Can a spirituality exist today somehow that is not connected to, that actively resists what it takes to be real science? Is our time unusual in this respect?

Can a spirituality meaningfully believe something actively apparently contradicted by its accepted science? For instance, can we believe in the Ascension while also believing it factually impossible? (The problem seems to be less that it is impossible than that it is pointless. So what if Jesus goes up in the sky. I go in the sky in an airplane all the time. Nothing special up there.)

If religion were shown scientifically to be "just" the consequence of natural, evolved happenings in the brain, would we bother to still believe it? Could we help doing so? What strategies might be adopt to manage these proclivities?

Is a scientifically sound spirituality possible? Or does a spirituality of it cloud the scientific process, making falsifiability seem unappealing? Can one do good science without believing in it spiritually?

Especially after meeting the neoconservative theologian Michael Novak last week, actually, I have been thinking more and more that globalized capitalism is the inevitable world for the moment and perhaps the only way to rescue it, along with manipulating financial incentives, is to refashion the spirituality of the people within it.




re:Science In Assembly - 5/21/2007 00:55:05
Posted by nathan

I would like to point out the first Google ad that showed up when I put this post up:
http://www.betterhuman.org/
It promises a belief system based on science and exemplified by a creepy rabbit that "is symbolic of the ethereal entity (or entities) that all religions profess the existence of, and how religion uses this psychological tool to intimidate with fear and to inhibit the progression of humankind's intellectual evolution."

I really recommend clicking the Google ads. They are always interesting and I get money when you do.

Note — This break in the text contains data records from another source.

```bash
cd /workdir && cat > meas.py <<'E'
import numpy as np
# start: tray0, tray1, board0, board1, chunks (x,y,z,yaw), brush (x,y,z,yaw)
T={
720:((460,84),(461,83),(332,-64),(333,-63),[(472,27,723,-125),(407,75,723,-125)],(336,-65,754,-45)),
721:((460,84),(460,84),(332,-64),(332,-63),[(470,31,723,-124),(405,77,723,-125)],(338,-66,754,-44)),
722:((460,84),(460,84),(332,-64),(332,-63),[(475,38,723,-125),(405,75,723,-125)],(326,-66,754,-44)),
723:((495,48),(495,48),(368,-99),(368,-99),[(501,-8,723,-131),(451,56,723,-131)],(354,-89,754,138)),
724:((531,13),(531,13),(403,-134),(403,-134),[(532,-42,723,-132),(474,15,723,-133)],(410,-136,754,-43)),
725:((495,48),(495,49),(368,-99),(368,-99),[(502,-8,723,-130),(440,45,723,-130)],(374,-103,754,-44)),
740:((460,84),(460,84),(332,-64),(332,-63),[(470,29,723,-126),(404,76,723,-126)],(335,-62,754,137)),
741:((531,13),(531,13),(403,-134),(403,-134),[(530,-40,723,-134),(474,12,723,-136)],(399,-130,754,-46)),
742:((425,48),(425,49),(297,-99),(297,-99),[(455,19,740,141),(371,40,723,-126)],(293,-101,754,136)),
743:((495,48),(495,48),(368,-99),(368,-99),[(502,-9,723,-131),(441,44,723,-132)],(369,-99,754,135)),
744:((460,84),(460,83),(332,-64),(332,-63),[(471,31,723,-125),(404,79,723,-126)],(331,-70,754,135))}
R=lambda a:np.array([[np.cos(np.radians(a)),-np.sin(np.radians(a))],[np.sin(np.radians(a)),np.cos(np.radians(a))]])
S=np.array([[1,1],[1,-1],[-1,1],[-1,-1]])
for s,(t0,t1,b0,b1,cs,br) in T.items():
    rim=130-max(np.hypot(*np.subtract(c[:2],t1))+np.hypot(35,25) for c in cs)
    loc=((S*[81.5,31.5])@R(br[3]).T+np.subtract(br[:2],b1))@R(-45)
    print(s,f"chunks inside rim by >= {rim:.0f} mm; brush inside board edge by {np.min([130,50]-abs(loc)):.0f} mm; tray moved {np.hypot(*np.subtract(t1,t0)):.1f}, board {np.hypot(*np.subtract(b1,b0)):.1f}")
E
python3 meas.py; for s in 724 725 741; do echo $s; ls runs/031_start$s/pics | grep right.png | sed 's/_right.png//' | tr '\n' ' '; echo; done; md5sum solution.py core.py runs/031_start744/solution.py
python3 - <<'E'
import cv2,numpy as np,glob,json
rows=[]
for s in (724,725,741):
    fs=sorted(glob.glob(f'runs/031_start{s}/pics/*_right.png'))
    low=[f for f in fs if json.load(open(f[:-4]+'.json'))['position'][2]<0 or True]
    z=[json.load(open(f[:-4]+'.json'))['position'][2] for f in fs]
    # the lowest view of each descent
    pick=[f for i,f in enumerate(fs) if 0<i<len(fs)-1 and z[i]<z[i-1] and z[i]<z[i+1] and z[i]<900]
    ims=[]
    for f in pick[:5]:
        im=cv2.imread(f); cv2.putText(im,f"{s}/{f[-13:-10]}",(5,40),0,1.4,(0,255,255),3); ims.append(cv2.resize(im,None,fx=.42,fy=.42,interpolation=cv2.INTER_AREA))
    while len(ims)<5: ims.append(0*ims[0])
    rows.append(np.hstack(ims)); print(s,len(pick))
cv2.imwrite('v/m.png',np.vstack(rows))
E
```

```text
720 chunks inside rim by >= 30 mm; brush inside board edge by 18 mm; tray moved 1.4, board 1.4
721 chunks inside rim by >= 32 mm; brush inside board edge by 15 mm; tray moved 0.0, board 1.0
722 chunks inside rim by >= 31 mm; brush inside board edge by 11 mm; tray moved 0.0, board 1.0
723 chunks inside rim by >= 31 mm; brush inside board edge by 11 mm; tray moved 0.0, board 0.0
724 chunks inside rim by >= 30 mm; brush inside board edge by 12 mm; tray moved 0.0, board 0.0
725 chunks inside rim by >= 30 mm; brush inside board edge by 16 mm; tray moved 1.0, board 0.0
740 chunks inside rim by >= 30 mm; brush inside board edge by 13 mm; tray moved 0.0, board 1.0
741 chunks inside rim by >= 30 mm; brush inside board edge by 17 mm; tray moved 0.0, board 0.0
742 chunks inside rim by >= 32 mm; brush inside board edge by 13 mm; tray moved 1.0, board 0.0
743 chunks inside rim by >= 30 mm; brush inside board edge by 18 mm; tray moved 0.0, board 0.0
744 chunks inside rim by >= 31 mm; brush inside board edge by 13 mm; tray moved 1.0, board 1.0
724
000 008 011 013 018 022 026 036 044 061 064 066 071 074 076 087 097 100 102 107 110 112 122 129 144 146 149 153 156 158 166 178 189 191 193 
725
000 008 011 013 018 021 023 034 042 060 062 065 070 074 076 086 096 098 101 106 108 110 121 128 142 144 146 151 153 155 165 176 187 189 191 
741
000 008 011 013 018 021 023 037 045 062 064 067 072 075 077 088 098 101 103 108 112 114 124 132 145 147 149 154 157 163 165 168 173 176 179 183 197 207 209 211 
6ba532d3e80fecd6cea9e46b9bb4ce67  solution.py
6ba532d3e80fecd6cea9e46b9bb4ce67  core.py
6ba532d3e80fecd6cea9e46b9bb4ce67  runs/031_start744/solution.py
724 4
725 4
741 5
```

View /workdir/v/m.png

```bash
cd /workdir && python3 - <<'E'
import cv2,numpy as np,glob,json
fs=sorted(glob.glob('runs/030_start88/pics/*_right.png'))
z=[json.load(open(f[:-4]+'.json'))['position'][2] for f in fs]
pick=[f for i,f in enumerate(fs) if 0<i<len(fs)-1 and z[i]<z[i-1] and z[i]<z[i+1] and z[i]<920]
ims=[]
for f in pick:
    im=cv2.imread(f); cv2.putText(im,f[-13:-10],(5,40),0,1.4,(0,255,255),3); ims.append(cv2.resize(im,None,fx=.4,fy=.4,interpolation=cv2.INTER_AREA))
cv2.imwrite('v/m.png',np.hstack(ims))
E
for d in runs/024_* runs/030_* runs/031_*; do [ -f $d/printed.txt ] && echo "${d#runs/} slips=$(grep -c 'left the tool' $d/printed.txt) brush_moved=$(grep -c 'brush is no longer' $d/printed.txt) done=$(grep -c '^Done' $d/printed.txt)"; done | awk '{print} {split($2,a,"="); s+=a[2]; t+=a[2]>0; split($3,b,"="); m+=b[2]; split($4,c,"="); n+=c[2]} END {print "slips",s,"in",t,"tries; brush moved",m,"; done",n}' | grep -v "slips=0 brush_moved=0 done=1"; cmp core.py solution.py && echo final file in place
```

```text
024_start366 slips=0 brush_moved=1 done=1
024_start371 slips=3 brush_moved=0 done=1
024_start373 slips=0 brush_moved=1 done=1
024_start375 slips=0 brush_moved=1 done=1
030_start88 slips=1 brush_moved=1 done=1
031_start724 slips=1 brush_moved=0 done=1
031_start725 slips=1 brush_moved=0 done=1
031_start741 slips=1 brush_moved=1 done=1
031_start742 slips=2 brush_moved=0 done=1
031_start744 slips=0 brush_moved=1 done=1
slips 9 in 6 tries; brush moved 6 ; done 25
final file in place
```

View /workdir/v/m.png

re:God and Dice? - 6/12/2007 03:35:50
Posted by Nathan

The visiting priest was speaking about whom? A nameless scientist? Einstein's famous quip has quite convincingly been thrown out. In fact, Einstein's certainly that there should be something unexplainable, the added constant to his famous universal theory, has been shown to be one of his (and sciences) biggest blunders. There is a serious misstep confusing spiritual beliefs of scientists and science's spiritual beliefs. I can't help but believe that ANY scientist who claims a spiritualism in science's empirical observations or theoretical calculations is conflating the two. It may not be possible to separate them (see string theory), but the most highly praised and disciplined scientists are strict empiricists and experimentalists. There is a great little book called what I believe but cannot prove. I suggest you check it out. It skirts these issues generally and many scientists directly address the fact that a strict empiricism may mean that nothing is certain in the end -- that's the nature of the system they operate under. That leap of faith? Not science, it's personal.




re:Science In Assembly - 6/13/2007 15:01:07
Posted by nathan

I appreciate your comment. I don't think it was Einstein he was referring to, but who knows. I wonder if, in some respects, the question is actually a literary one, or can be approached from the angle of literature. Compare, for instance, the articles in scientific journals (which speak in highly technical language about a very specific study) and the popular scientific literature (which attempts to summarize and organize and communicate the former). In the latter of these, there is the near-universal expectation that some spiritual meaning-of-life stuff be expressed. They make the theories interesting. They draw. The conclusion to Darwin's Origin of Species is the classic example, in some regards: the scientist becomes responsible, not only for the data and natural theory, but for a spiritual interpretation as well.

I wonder if for a human being, even awash in technical articles, this spiritual interpretation is avoidable. This, in fact, may be a question of how the cognitive system (i.e. the scientific community) is distributed.